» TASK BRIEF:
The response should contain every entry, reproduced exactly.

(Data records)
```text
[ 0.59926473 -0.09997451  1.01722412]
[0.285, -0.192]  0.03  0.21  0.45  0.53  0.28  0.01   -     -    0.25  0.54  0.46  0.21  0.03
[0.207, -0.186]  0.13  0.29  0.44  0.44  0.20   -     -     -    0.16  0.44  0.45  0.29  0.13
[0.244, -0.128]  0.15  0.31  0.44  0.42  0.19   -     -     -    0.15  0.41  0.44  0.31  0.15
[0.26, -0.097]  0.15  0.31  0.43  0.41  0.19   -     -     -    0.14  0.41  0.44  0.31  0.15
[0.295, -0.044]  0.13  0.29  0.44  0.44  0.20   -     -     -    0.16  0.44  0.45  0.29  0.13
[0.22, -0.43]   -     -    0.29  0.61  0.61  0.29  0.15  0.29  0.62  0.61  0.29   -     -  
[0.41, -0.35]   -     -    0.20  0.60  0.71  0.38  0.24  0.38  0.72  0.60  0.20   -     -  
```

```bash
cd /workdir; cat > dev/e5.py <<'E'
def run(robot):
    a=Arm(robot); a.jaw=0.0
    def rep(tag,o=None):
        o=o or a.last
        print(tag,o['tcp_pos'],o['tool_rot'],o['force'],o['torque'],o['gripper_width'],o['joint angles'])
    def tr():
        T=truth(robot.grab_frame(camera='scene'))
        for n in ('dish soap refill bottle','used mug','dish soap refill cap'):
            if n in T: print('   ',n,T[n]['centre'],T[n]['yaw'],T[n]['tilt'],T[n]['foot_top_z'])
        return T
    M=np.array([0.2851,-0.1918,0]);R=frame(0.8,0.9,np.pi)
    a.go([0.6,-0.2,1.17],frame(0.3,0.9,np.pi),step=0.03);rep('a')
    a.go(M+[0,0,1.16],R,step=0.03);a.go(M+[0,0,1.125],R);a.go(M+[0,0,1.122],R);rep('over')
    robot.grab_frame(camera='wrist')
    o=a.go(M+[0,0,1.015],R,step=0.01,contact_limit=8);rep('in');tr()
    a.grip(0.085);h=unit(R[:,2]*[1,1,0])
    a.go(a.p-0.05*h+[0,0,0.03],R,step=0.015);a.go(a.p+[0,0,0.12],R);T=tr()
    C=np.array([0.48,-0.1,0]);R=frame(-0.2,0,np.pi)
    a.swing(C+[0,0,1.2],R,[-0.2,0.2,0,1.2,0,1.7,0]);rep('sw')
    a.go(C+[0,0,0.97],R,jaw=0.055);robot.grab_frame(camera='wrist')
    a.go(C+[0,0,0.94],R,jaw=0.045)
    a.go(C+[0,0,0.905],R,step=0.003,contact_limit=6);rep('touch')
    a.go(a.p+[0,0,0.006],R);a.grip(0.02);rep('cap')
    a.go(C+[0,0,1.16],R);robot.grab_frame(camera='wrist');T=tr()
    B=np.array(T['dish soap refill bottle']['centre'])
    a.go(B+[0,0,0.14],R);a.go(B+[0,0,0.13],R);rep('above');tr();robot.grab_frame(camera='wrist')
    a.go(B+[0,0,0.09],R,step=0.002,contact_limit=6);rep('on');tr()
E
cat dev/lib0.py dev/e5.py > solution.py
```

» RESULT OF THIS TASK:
```text
[ 0.59926473 -0.09997451  1.01722412]
[0.285, -0.192]  0.03  0.21  0.45  0.53  0.28  0.01   -     -    0.25  0.54  0.46  0.21  0.03
[0.207, -0.186]  0.13  0.29  0.44  0.44  0.20   -     -     -    0.16  0.44  0.45  0.29  0.13
[0.244, -0.128]  0.15  0.31  0.44  0.42  0.19   -     -     -    0.15  0.41  0.44  0.31  0.15
[0.26, -0.097]  0.15  0.31  0.43  0.41  0.19   -     -     -    0.14  0.41  0.44  0.31  0.15
[0.295, -0.044]  0.13  0.29  0.44  0.44  0.20   -     -     -    0.16  0.44  0.45  0.29  0.13
[0.22, -0.43]   -     -    0.29  0.61  0.61  0.29  0.15  0.29  0.62  0.61  0.29   -     -  
[0.41, -0.35]   -     -    0.20  0.60  0.71  0.38  0.24  0.38  0.72  0.60  0.20   -     -  
```

```bash
cd /workdir; cat > dev/e5.py <<'E'
def run(robot):
    a=Arm(robot); a.jaw=0.0
    def rep(tag,o=None):
        o=o or a.last
        print(tag,o['tcp_pos'],o['tool_rot'],o['force'],o['torque'],o['gripper_width'],o['joint angles'])
    def tr():
        T=truth(robot.grab_frame(camera='scene'))
        for n in ('dish soap refill bottle','used mug','dish soap refill cap'):
            if n in T: print('   ',n,T[n]['centre'],T[n]['yaw'],T[n]['tilt'],T[n]['foot_top_z'])
        return T
    M=np.array([0.2851,-0.1918,0]);R=frame(0.8,0.9,np.pi)
    a.go([0.6,-0.2,1.17],frame(0.3,0.9,np.pi),step=0.03);rep('a')
    a.go(M+[0,0,1.16],R,step=0.03);a.go(M+[0,0,1.125],R);a.go(M+[0,0,1.122],R);rep('over')
    robot.grab_frame(camera='wrist')
    o=a.go(M+[0,0,1.015],R,step=0.01,contact_limit=8);rep('in');tr()
    a.grip(0.085);h=unit(R[:,2]*[1,1,0])
    a.go(a.p-0.05*h+[0,0,0.03],R,step=0.015);a.go(a.p+[0,0,0.12],R);T=tr()
    C=np.array([0.48,-0.1,0]);R=frame(-0.2,0,np.pi)
    a.swing(C+[0,0,1.2],R,[-0.2,0.2,0,1.2,0,1.7,0]);rep('sw')
    a.go(C+[0,0,0.97],R,jaw=0.055);robot.grab_frame(camera='wrist')
    a.go(C+[0,0,0.94],R,jaw=0.045)
    a.go(C+[0,0,0.905],R,step=0.003,contact_limit=6);rep('touch')
    a.go(a.p+[0,0,0.006],R);a.grip(0.02);rep('cap')
    a.go(C+[0,0,1.16],R);robot.grab_frame(camera='wrist');T=tr()
    B=np.array(T['dish soap refill bottle']['centre'])
    a.go(B+[0,0,0.14],R);a.go(B+[0,0,0.13],R);rep('above');tr();robot.grab_frame(camera='wrist')
    a.go(B+[0,0,0.09],R,step=0.002,contact_limit=6);rep('on');tr()
E
cat dev/lib0.py dev/e5.py > solution.py
```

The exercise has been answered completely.